Central nervous system (CNS) toxicity results in a wide variety of functional and behavioral changes in animal models such as cognitive impairments, learning/memory loss, hearing/vision loss, alterations in sensory/motor reflex, and several other dysfunctions. While behavioral tests and animal models are sensitive enough to predict human neurotoxicity, the expense and labor-intensiveness of animal testing make it challenging to screen large numbers of chemical compounds. While running behavioral tests is not possible in in vitro setting, some parameters that can be evaluated include cytotoxicity of neuronal and glial cell bodies, demyelination, or altered neuronal firing patterns, which many toxins are known to impact and ultimately results in behavioral/cognitive deficits. Recent advances in induced pluripotent stem cell technology have resulted in the development of human cells-based microphysiological systems that have shown tremendous promise as advanced cellular models that can provide high-throughput and high-content data useful for toxin screening.
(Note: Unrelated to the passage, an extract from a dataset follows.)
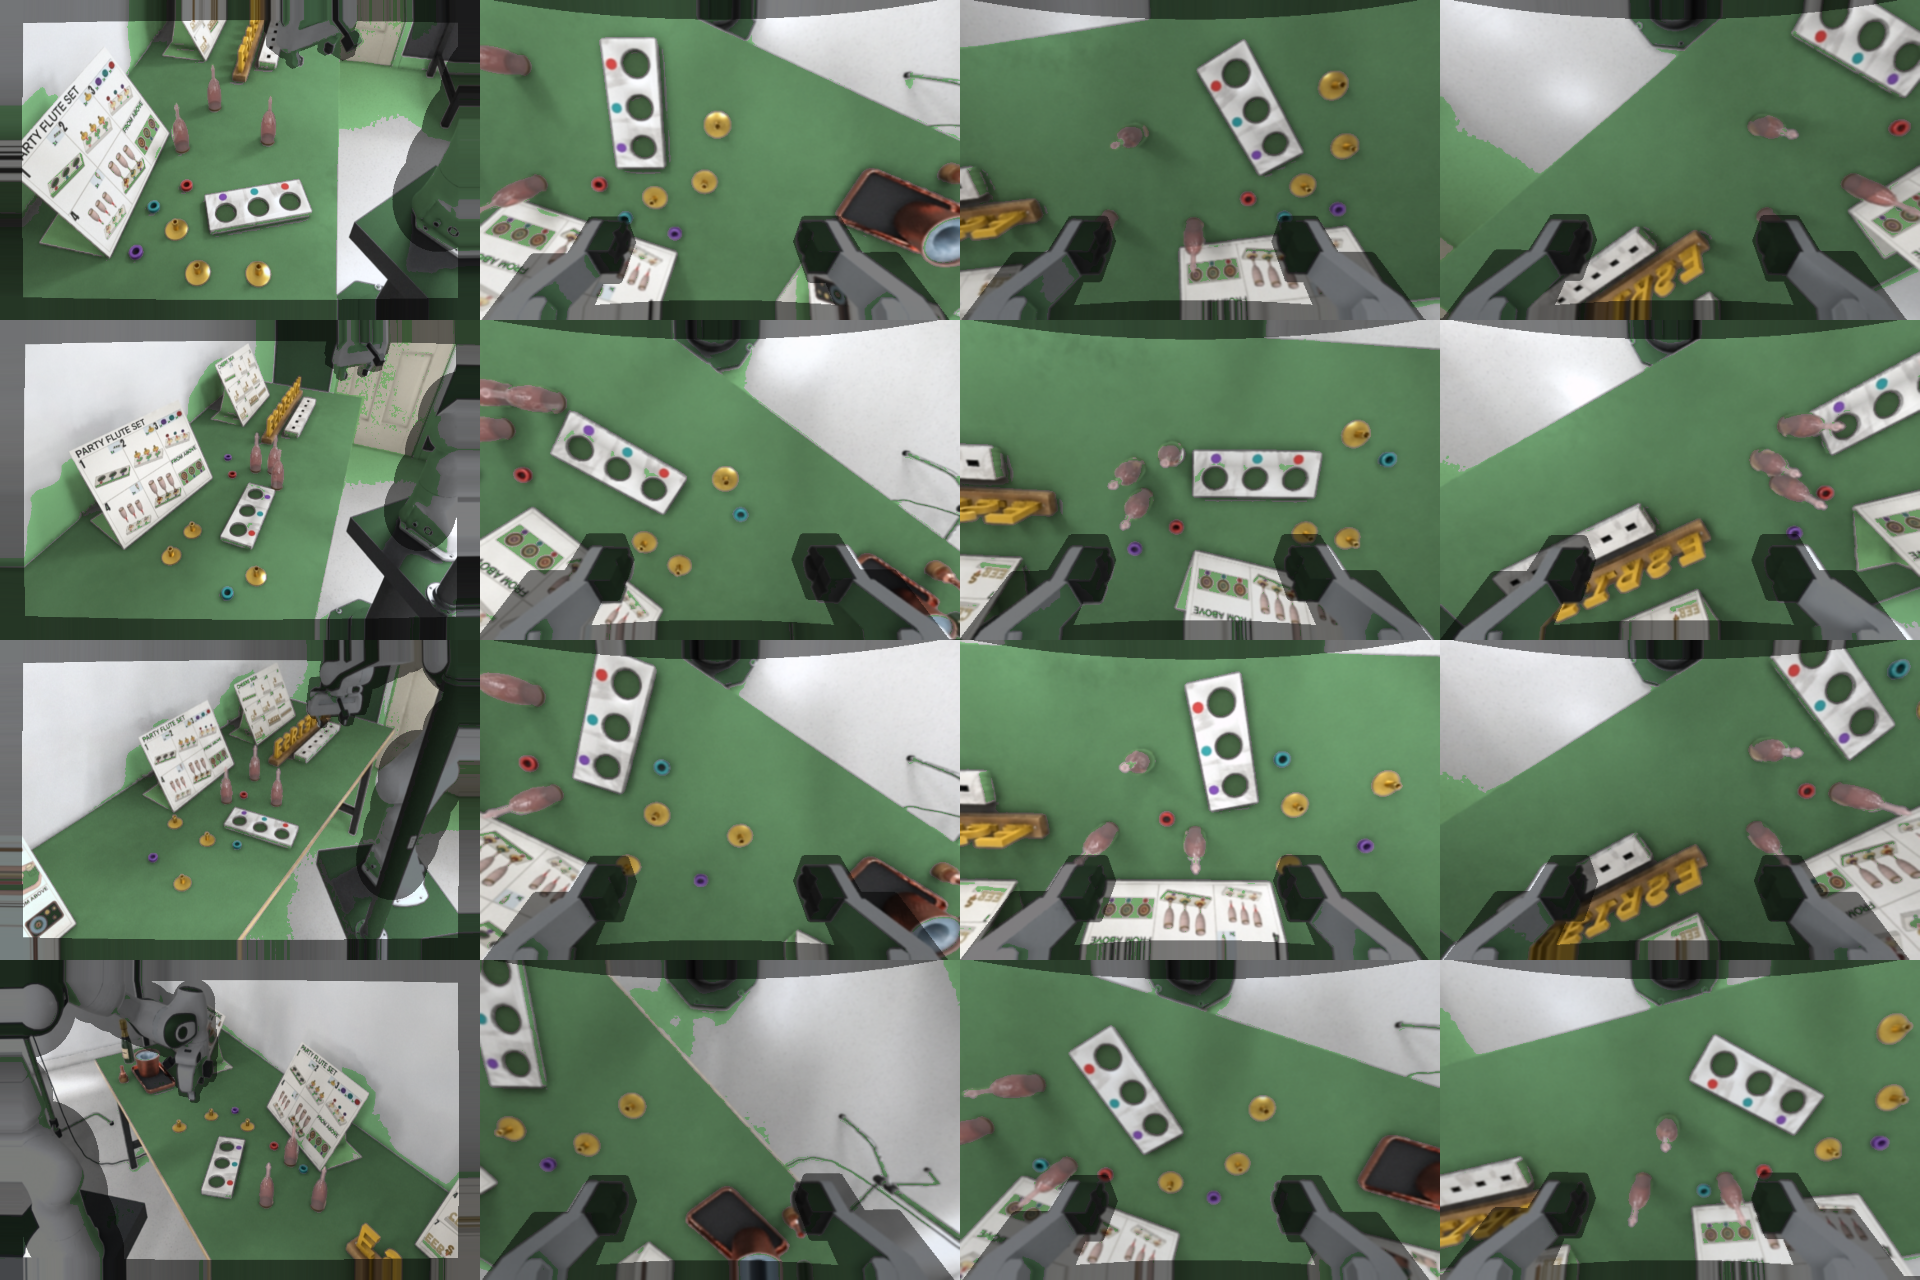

While human organoids are expected to predict human neurotoxicity better than animal models, the data generated using human organoids may not be reliable enough unless studies show that in vitro neurotoxicity successfully predicts in vivo cortical dysfunctions shown in the historical animal studies. To overcome these challenges and strengthen findings obtained by human brain organotypic culture systems, we have developed an innovative functionally mature 3D rodent brain spheroid model of consistent size and unvarying composition by culturing embryonic dissociated cortical tissue. The objective of this phase I study is to demonstrate that certain chemical toxins known for causing neurotoxicity in rodents will induce toxicity in micro-engineered neural tissue that can be quantified using 3D image analysis, neuronal firing patterns and histomorphometry. This goal will be achieved by quantifying discrete biological and electrical quantifiable metrics by which untreated brain spheroids can be demonstrated to differ significantly compared to treated controls. This goal will be accomplished in two phases: The research plan will consist of first developing and characterizing 3D rodent brain spheroids using high throughput confocal screening and microelectrode arrays for baseline biological and functional evaluation.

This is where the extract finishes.